Либих нынче провёл бессонную ночь. По обыкновению скрашивая долгие часы размышлениями, он обдумал положение Александра Модестовича и пришёл к выводу, что дела его не такие уж безнадёжные, какими представляются на первый взгляд. Александр Модестович не мог с этим не согласиться; настроение его заметно улучшилось. Чтобы ход мысли был понятен Александру Модестовичу, лекарь принялся размышлять вслух... Где искать поляка в грудные времена, как не среди поляков?

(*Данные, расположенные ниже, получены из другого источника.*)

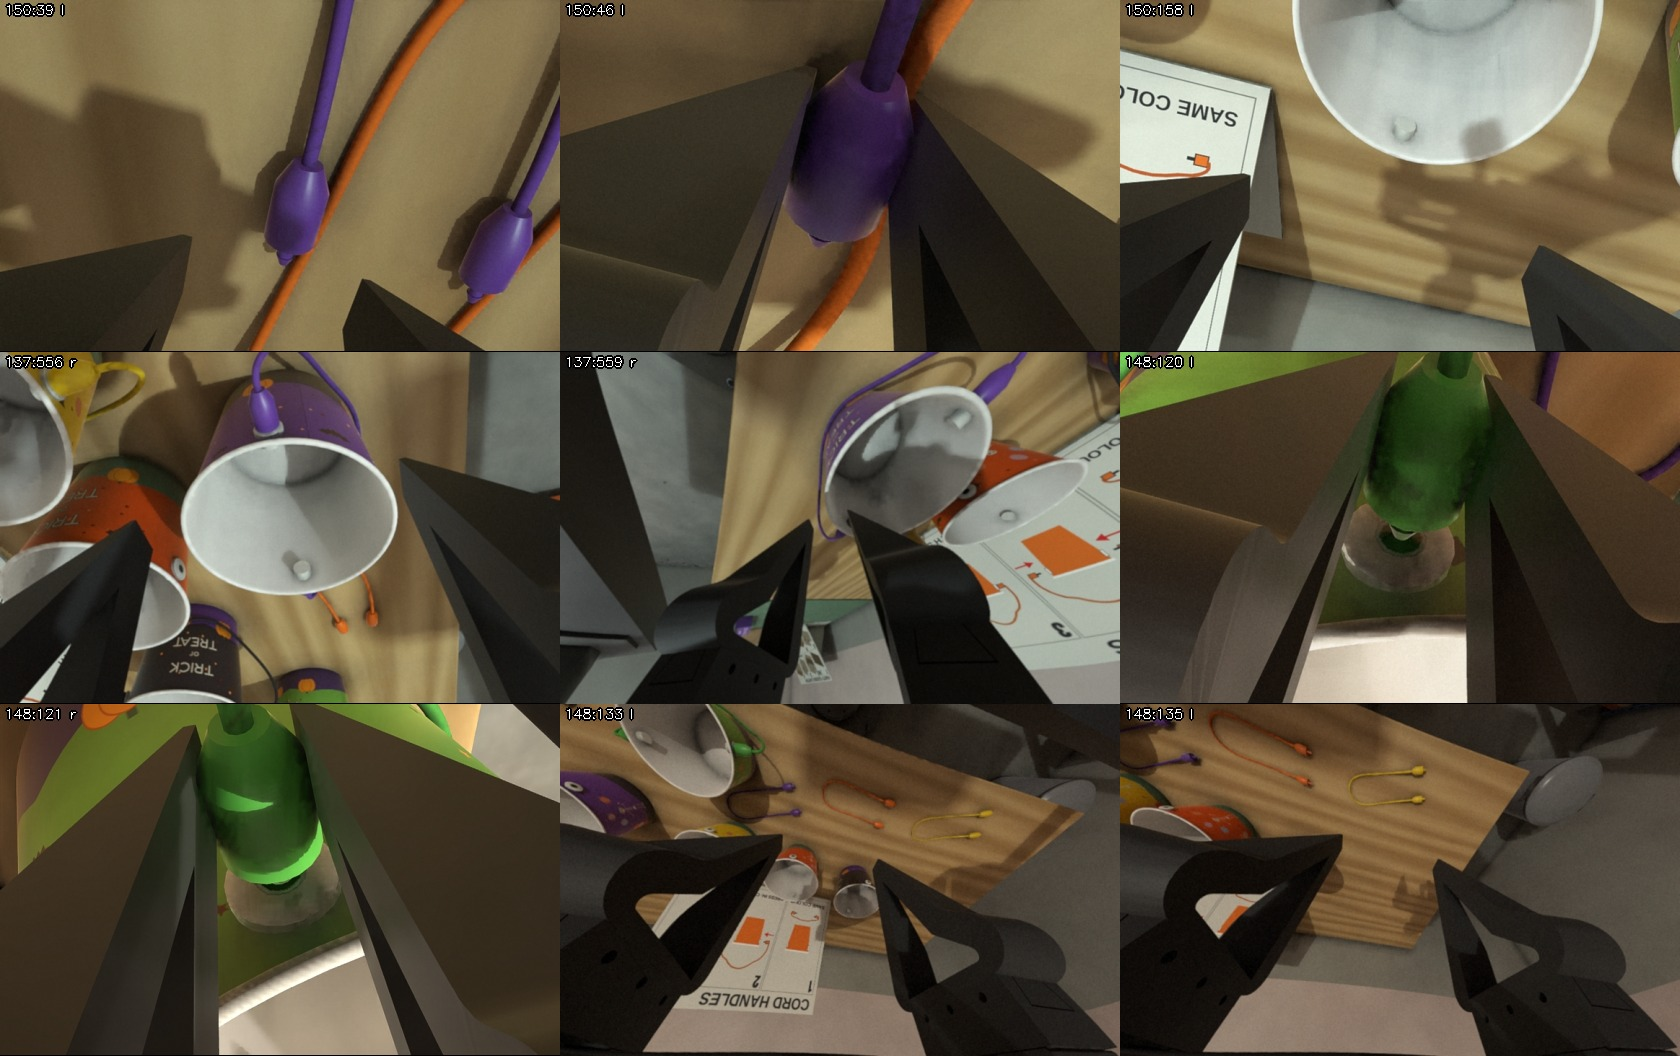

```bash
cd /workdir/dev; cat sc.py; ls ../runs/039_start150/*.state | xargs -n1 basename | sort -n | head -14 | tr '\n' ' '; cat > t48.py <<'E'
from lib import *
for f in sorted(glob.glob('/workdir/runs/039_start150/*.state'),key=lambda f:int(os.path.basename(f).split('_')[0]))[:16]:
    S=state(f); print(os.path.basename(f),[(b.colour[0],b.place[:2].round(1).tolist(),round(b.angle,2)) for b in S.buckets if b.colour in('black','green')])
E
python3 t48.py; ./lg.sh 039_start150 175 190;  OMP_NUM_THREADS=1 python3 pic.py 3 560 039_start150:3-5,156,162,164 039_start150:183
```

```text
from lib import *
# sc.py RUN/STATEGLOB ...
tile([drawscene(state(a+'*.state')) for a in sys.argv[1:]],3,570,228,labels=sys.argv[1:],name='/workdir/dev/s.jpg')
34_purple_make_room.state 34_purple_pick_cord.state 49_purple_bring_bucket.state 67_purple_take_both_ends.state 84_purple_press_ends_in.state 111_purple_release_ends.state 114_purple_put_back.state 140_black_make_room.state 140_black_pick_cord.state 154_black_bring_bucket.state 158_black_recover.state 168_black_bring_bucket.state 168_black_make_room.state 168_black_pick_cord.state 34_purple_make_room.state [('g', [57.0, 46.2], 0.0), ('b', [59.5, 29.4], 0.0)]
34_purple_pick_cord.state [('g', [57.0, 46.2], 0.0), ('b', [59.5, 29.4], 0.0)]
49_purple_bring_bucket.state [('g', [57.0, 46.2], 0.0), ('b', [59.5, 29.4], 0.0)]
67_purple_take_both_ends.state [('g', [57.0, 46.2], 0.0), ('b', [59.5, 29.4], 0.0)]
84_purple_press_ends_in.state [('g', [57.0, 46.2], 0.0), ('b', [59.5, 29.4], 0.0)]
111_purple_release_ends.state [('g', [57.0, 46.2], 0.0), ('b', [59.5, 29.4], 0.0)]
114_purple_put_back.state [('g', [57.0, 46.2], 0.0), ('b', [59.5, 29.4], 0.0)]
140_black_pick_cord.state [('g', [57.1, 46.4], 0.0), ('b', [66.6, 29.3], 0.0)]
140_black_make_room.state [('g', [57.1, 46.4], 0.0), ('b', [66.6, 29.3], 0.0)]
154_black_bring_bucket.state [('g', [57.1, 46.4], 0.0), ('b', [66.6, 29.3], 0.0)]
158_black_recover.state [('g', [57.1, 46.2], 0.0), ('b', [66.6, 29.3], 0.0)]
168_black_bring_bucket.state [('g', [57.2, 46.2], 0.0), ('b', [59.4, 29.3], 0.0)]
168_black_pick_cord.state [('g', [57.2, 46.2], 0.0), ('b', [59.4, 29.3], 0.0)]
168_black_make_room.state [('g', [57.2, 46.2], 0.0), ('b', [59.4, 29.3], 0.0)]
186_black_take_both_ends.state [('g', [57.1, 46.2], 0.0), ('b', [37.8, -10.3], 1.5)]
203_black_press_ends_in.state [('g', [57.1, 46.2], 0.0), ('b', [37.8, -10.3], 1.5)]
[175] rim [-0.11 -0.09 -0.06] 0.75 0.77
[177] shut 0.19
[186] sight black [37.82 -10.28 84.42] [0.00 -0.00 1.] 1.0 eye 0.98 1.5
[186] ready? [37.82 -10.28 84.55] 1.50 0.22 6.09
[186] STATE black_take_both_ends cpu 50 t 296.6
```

Но бежать на запад, в Гродненскую губернию, Пшебыльский вряд ли захочет, ибо не имеет у себя на родине ни кола, ни двора, — он об этом сам говорил неоднократно; в Польше его тоже никто не ждёт; в здешних местах затаиться — на то у мосье нет средств, да и на виду он будет — здесь Пшебыльского знают многие.
Остаётся гувернёру одно: затесаться во французские обозы и следовать за войсками Бонапарта. Либих указал и точнее: слышал он, есть у Бонапарта целый корпус, набранный из поляков, — корпус Понятовского. К нему и мог прибиться пан Пшебыльский в расчёте на лёгкую жизнь — прибиться, полагая, что сверкающий штык добудет ему и кров, и пищу, и наполнит мошну. Во время войн целые сонмы бесчестных следуют за армиями и складывают втихую свои состояния: чего не подберёт солдат — подберут они, и если убьют солдата — оберут его труп. Вот среди них бесчестных, по мнению Либиха, и следовало бы поискать мосье. Далее Либих предположил, что Пшебыльский с самого начала даже не помышлял бежать в Полоцк, а взял направление на него лишь для того, чтобы обмануть вероятных преследователей, — и это ему удалось. Переждав несколько часов в каком-нибудь укромном месте, он мог присоединиться к французской армии, чтобы идти с нею на юг, — по слухам, где-то возле Бобруйска и Нового Быхова маршал Понятовский вместе с Даву преследовал одного из русских генералов
[34]. Если это предположение верно, то вполне возможно, что верно и следующее: когда Александр Модестович любовался с пригорка видом французской армии на бивуаке, перед взором его, возле одного из костров сидела Ольга, быть может, даже так близко, что крикни он, и она услышала бы его голос.